А Бергам продолжал журчать. Конечно, любовь — упрямая прихоть; человеку иногда чудится, будто нет для него на свете другой женщины. Но это только чудится. Так иногда проголодаешься в пути, и кажется тебе: хорошо бы теперь полакомиться бараниной. Дошел до постоялого двора. Есть баранина? Нет. Ужасно жаль. А что есть? Только вареное просо. Делаешь гримасу. Но — так и быть, подавай просо. Начинаешь есть — оказывается, и просо вкусно; и поев — ты уже и забыл о баранине. Суть в аппетите; то блюдо или иное — это только прихоти. Молодости свойственна и прилична страсть; но выбор велик…
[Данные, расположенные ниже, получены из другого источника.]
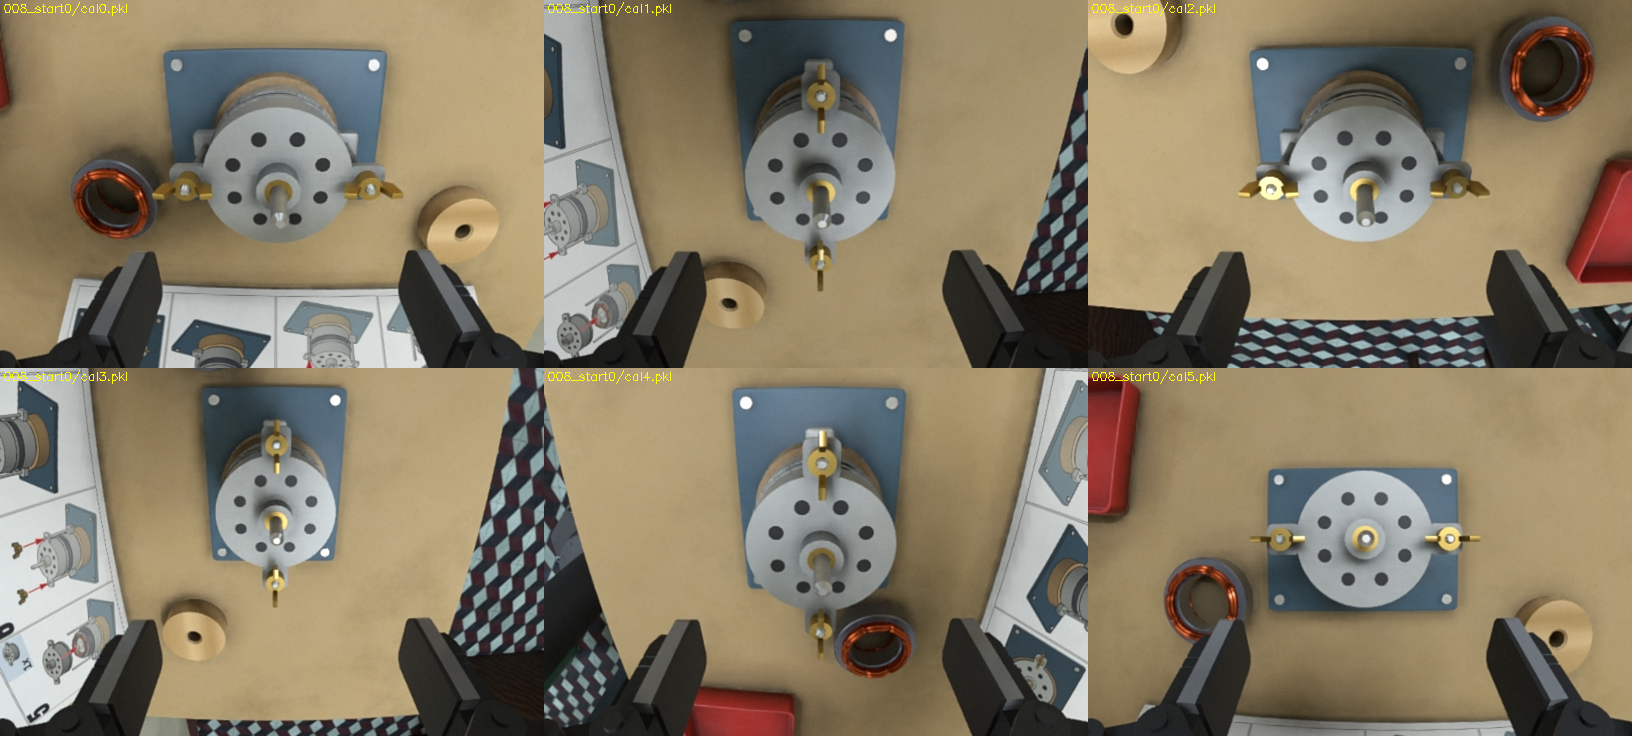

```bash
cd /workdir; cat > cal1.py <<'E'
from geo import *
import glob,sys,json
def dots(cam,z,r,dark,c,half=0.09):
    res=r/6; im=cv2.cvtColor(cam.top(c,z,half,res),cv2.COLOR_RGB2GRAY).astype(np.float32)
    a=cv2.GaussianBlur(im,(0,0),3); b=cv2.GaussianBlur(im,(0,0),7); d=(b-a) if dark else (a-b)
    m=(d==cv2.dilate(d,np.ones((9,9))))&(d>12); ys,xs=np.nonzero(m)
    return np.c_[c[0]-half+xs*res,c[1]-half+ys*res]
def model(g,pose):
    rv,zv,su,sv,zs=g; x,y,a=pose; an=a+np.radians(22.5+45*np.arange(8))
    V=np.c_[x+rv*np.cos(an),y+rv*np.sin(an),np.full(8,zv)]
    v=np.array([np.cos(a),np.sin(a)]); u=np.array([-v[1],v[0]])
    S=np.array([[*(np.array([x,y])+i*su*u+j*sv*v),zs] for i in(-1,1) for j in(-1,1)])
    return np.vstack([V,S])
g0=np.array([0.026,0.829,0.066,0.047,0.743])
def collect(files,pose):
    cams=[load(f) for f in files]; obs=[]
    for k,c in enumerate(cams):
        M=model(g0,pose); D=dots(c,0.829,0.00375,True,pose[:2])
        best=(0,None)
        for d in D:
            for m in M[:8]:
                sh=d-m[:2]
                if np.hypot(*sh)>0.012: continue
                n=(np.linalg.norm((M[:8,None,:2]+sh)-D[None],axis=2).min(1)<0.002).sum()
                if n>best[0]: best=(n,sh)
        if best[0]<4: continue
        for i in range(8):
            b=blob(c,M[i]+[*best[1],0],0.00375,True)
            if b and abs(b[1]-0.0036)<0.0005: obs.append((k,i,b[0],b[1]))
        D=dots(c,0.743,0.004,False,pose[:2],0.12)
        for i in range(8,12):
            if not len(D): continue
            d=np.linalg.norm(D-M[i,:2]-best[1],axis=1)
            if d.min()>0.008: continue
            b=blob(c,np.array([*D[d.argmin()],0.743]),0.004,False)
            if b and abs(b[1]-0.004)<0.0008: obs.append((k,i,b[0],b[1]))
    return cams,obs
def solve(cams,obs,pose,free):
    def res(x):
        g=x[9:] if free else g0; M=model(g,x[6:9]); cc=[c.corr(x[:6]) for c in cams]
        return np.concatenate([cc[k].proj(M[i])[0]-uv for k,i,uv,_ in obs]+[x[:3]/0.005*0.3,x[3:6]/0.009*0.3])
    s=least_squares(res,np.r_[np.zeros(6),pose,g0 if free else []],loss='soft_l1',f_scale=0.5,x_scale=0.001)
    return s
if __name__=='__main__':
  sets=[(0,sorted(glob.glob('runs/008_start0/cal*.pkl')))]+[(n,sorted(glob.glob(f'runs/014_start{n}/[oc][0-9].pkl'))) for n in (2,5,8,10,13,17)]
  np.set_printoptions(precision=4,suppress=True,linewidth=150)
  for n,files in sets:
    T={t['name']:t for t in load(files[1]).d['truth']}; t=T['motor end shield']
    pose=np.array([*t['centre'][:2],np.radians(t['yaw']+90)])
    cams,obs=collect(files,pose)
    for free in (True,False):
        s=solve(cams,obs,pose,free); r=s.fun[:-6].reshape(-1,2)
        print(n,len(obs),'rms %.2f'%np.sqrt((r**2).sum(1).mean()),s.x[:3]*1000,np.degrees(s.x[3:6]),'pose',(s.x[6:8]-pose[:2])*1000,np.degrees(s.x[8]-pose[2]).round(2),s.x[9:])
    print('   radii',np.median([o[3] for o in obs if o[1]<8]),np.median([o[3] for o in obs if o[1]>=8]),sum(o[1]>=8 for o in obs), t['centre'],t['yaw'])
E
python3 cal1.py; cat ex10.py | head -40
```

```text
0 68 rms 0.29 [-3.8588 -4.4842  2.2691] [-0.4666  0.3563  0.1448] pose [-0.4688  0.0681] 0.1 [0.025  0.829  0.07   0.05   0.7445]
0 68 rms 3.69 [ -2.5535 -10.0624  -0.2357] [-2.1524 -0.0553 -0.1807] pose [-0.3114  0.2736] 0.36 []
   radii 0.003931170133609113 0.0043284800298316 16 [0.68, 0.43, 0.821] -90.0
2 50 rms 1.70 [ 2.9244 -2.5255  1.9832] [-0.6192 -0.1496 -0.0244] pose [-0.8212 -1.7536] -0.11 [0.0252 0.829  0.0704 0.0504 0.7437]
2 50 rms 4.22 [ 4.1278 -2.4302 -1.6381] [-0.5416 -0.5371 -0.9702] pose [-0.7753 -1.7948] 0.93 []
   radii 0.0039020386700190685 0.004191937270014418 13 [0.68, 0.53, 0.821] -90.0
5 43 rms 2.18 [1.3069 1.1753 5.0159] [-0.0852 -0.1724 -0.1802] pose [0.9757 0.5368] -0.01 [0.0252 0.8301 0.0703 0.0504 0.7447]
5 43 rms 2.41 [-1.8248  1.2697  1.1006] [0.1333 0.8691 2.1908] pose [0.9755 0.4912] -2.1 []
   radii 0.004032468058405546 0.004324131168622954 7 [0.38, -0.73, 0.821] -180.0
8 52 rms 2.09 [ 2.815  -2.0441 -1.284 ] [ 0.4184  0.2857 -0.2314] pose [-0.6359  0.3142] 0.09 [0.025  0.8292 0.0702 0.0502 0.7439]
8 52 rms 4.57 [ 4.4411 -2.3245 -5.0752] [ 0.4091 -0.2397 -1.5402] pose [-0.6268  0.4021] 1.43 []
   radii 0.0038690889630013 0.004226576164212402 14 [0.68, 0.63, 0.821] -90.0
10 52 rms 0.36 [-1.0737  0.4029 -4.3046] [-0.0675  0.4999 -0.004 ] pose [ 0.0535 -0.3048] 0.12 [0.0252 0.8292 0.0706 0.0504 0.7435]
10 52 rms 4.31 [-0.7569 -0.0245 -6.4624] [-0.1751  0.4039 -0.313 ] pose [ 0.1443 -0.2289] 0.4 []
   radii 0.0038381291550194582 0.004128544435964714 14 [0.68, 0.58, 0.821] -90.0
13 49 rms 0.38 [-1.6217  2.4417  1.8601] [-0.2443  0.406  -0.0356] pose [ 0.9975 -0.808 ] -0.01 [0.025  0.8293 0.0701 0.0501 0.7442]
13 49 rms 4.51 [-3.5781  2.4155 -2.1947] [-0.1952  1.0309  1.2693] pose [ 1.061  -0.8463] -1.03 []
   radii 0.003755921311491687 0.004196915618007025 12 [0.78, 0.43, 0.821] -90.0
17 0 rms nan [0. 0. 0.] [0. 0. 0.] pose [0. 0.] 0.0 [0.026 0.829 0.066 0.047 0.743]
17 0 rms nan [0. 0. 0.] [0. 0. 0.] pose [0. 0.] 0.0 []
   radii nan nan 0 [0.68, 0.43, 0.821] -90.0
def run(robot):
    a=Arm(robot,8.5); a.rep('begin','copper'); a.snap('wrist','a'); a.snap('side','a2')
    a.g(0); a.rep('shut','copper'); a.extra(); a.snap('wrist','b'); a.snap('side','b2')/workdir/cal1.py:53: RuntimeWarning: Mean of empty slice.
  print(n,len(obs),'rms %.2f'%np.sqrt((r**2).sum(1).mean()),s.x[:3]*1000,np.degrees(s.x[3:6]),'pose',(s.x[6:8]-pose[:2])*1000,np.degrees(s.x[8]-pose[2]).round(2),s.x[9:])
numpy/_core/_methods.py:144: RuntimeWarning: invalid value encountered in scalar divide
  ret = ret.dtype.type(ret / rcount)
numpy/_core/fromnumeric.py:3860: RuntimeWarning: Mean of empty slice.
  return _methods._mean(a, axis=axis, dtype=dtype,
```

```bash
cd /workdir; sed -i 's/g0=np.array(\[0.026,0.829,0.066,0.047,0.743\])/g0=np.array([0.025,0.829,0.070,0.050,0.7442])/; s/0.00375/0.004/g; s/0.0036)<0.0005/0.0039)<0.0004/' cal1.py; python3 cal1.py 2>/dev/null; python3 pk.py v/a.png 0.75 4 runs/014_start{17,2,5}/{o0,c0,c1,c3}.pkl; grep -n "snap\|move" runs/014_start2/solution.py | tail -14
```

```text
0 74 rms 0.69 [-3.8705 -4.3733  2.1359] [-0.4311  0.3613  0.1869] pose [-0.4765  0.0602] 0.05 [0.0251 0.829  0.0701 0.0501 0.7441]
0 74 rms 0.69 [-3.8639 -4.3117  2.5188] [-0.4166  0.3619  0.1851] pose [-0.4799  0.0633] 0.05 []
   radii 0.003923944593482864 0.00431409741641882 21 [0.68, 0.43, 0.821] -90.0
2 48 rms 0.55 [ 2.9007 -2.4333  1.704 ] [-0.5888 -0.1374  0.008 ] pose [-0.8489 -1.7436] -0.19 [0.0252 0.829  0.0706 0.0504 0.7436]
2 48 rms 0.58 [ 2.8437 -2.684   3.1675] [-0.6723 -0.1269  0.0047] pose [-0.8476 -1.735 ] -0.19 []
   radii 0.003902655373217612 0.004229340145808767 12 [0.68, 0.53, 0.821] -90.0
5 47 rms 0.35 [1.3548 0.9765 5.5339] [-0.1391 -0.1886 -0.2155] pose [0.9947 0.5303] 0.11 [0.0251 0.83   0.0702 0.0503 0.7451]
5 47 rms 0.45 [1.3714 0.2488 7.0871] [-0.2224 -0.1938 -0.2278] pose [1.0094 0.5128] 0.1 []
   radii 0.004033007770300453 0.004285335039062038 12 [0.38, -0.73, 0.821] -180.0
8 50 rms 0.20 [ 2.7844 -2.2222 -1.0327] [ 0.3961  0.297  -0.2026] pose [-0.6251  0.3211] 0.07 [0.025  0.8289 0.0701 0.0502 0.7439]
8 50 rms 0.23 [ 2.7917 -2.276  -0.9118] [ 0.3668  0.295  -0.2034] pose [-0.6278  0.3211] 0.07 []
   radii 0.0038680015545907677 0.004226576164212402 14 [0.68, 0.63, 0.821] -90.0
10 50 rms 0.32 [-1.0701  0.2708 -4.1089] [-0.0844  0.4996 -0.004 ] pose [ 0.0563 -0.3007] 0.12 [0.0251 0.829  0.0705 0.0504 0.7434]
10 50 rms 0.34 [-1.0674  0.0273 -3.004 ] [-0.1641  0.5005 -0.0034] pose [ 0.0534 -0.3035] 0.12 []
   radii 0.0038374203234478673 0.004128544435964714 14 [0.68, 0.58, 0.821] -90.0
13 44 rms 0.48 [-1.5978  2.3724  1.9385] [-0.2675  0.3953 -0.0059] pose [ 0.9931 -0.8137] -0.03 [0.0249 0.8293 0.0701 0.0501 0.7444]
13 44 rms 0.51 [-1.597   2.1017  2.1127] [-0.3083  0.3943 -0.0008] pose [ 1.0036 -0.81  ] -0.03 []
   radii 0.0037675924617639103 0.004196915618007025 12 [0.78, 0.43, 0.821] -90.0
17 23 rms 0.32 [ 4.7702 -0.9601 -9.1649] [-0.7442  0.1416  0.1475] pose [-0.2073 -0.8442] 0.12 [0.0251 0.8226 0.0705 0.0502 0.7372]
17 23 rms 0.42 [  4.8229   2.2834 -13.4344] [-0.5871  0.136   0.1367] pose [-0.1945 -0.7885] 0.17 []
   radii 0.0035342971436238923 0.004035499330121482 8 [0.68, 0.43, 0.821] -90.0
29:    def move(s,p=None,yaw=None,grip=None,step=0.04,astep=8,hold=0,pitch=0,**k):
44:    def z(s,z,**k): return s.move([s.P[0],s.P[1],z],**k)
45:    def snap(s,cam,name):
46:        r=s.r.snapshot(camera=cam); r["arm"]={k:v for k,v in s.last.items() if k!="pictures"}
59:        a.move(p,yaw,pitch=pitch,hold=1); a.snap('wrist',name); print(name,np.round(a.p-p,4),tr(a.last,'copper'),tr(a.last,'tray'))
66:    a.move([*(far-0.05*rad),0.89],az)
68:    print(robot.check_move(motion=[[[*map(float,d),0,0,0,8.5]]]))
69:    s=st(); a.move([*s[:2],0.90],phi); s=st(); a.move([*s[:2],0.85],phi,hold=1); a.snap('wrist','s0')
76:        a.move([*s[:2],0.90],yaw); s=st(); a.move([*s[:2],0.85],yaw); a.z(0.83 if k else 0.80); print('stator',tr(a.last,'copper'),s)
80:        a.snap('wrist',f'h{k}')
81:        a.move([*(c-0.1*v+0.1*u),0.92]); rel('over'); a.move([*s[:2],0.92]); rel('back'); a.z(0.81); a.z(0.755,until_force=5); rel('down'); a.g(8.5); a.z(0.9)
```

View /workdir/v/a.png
После этой притчи Бергаму вдруг пришла в голову гениальная мысль; пришла, точнее говоря, не «вдруг», а по самой законной связи представлений. Баранина и просо; кухня; вторая жена его, аввейка, превосходно стряпает; она мать Элиноар; Элиноар! Продолжая утешать Самсона, он в порядке спешности обдумал эту идею со всех сторон, то есть с тех сторон, с которых она могла касаться его самого и его дома. Девица подросла; характер у нее неудобный; выдать ее замуж в кругу филистимского дворянства, здесь, на окраине, где все они так помешаны на чистоте расы, будет нелегко; с другой стороны, именно ввиду ее происхождения, брак ее с иноземцем не вызовет тех недоразумений, которые получились из первого опыта; тем более, что родители Самсона ведь построили в Цоре дом для его жены, что с их стороны чрезвычайно разумно. Во всех отношениях отличный план. И, над понуренной головой Самсона, он осторожно и деликатно коснулся этой новой мысли. Отцу, конечно, непристойно выступать сватом собственной дочери; но ввиду их дружбы, и… кхм… создавшихся обстоятельств, некоторое отступление от правил может быть допущено. Он, Бергам, не знает, заметил ли его друг, что в этом доме есть еще одно юное женское сердце, плененное его доблестями; но от отцовского глаза это не укрылось. Это чувство однажды — кажется, по случаю прихода Маноева домоправителя — выразилось даже в таком сильном припадке ревности, что ему, Бергаму, пришлось распорядиться о применении строжайших воспитательных мер. Вместе с тем, он, без особого хвастовства, может сказать, что когда-то в молодости считался знатоком женских очарований и не совсем еще забыл ту науку; и он, Бергам, берет на себя смелость утверждать, что младшая дочь его по красоте вскоре далеко превзойдет старшую. Для опытного взора уже и теперь в этом нет сомнений. Быть может, плечам ее недостает той мягкой покатости, напоминающей изгибы лучшего кувшина критской работы; но бюст ее выше поставлен и дольше продержится на желательной высоте, а бедра и лядвеи, когда созреют…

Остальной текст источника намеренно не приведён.